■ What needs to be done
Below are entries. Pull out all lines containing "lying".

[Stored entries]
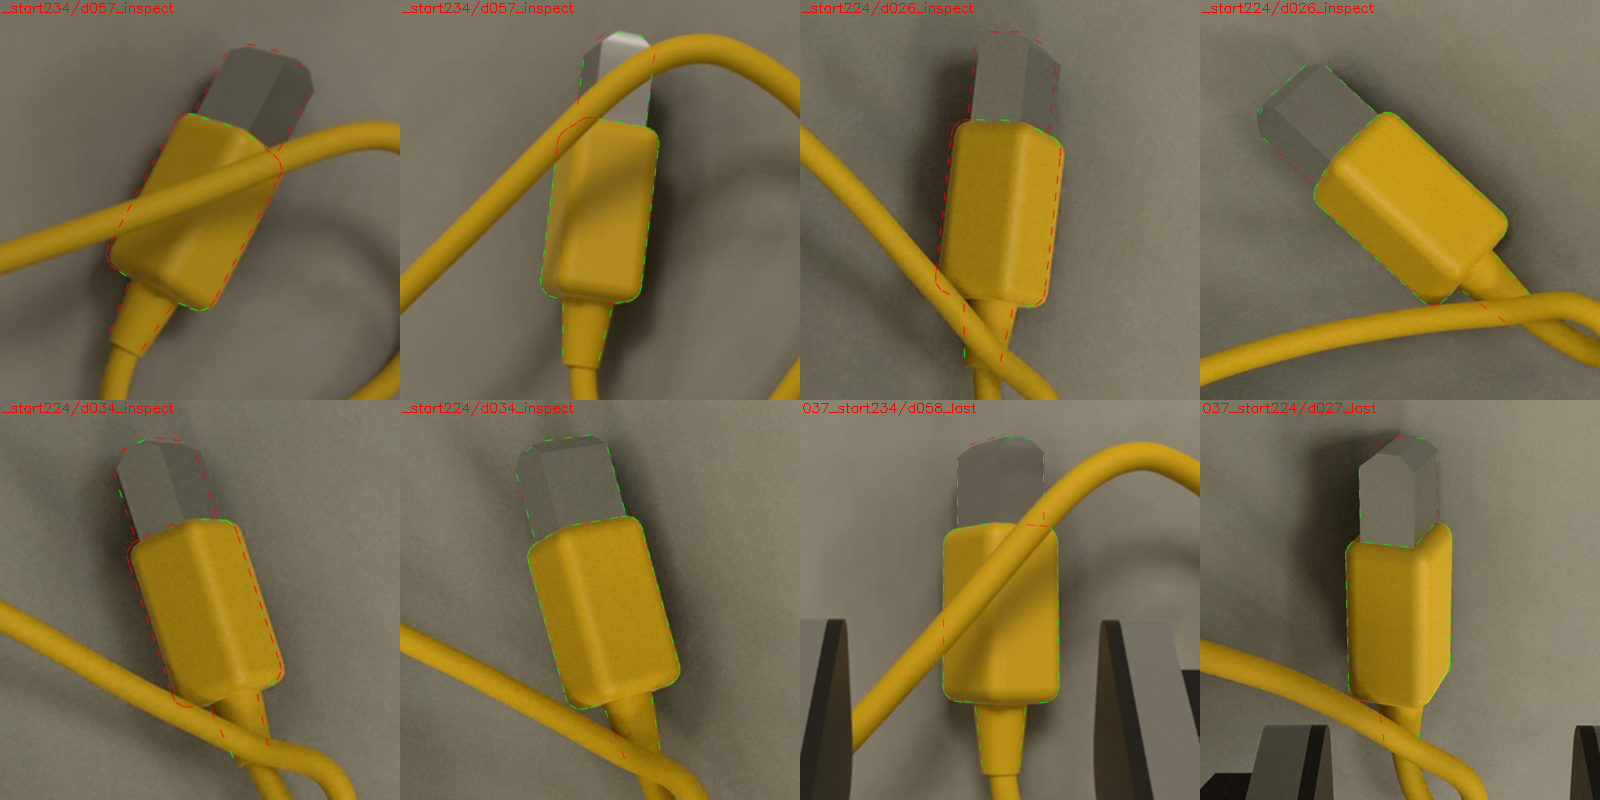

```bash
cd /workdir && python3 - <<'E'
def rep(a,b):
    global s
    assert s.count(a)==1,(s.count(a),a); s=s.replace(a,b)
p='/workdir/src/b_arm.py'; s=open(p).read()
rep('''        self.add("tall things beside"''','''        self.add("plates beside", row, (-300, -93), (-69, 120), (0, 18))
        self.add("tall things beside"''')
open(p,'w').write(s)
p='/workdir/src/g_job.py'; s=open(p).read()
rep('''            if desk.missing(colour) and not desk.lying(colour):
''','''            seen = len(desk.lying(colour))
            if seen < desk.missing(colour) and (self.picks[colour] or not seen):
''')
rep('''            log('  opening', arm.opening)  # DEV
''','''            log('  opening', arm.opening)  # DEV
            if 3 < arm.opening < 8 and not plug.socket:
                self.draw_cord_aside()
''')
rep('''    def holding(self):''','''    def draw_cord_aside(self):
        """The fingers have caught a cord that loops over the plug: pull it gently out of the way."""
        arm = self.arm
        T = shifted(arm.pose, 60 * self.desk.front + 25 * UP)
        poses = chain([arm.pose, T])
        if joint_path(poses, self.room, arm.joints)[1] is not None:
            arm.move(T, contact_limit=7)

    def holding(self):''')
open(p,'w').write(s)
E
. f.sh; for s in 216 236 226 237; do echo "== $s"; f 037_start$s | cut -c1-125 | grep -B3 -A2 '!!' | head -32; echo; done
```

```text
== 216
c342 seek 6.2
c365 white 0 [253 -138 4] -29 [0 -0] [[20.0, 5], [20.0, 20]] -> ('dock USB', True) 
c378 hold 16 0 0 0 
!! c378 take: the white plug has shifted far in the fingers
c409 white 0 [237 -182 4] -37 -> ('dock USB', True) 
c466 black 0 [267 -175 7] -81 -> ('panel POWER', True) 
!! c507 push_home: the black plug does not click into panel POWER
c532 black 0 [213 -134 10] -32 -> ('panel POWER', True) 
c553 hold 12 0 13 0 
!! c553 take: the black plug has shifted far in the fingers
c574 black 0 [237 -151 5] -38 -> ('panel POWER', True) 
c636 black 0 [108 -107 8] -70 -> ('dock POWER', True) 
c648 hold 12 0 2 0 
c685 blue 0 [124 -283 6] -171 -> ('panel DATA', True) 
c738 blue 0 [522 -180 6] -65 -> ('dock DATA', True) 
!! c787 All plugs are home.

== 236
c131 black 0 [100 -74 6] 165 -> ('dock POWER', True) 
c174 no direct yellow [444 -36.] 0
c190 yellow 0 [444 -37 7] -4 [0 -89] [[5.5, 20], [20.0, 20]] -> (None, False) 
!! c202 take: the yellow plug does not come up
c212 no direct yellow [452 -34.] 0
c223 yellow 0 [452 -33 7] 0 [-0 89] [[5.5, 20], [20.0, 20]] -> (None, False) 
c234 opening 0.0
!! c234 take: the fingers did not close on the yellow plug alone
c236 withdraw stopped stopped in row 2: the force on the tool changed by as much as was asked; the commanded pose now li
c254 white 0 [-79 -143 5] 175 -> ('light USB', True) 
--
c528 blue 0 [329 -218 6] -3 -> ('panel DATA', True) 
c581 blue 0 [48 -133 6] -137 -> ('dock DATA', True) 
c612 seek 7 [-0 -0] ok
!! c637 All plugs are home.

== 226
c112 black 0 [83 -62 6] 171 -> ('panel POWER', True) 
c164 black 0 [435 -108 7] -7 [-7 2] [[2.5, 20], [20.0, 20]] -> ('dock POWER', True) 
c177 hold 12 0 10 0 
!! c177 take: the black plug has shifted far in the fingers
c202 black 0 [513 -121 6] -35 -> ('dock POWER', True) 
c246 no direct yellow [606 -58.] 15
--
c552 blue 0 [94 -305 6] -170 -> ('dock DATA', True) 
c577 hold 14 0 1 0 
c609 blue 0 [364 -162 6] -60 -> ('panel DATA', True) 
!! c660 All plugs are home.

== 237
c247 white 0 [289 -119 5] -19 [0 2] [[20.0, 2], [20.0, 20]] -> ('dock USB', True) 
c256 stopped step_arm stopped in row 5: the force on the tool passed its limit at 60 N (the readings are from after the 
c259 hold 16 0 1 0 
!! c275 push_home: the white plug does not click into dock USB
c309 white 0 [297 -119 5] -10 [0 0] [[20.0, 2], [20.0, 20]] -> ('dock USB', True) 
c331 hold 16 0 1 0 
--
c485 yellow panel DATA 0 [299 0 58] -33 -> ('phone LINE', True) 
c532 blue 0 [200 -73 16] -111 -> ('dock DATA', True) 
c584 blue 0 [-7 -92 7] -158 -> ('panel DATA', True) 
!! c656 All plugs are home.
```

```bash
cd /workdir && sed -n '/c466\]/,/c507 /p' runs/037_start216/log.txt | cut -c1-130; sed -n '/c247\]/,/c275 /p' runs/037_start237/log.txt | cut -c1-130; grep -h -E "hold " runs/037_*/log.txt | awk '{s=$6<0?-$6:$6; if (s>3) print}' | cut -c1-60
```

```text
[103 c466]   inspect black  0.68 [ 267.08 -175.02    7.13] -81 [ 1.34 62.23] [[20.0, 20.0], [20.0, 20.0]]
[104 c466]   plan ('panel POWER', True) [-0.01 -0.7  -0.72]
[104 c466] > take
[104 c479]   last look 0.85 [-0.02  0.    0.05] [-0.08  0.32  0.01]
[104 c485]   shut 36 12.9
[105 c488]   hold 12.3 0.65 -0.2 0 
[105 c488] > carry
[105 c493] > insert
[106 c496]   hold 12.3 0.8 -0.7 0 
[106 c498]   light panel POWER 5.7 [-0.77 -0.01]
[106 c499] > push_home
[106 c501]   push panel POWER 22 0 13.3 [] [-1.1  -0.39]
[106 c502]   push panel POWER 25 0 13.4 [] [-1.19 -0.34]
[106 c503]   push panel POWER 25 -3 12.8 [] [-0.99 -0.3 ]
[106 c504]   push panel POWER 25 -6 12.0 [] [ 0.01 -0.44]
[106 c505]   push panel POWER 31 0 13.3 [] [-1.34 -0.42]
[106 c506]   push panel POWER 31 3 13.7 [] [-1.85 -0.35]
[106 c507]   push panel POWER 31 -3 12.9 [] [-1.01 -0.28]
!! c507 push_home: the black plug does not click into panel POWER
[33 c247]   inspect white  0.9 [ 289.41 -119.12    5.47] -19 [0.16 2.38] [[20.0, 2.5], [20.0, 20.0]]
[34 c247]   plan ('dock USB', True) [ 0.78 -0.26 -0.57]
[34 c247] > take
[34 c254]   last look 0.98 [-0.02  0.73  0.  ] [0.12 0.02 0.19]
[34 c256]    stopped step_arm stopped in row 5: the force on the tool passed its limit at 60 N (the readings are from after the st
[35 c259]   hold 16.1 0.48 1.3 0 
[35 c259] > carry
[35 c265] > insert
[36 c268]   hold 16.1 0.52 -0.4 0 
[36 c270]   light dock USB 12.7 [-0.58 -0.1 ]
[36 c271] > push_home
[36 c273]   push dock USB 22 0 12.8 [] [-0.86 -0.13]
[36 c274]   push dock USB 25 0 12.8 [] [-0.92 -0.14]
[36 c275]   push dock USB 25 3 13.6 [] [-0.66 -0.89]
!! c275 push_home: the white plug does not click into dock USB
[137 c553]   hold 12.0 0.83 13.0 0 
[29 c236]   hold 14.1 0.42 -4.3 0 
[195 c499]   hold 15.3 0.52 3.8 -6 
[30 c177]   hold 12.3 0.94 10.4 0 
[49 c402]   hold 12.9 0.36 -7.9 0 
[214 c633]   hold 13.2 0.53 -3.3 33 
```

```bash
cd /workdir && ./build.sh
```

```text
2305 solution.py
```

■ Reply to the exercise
rep('''            if desk.missing(colour) and not desk.lying(colour):
''','''            seen = len(desk.lying(colour))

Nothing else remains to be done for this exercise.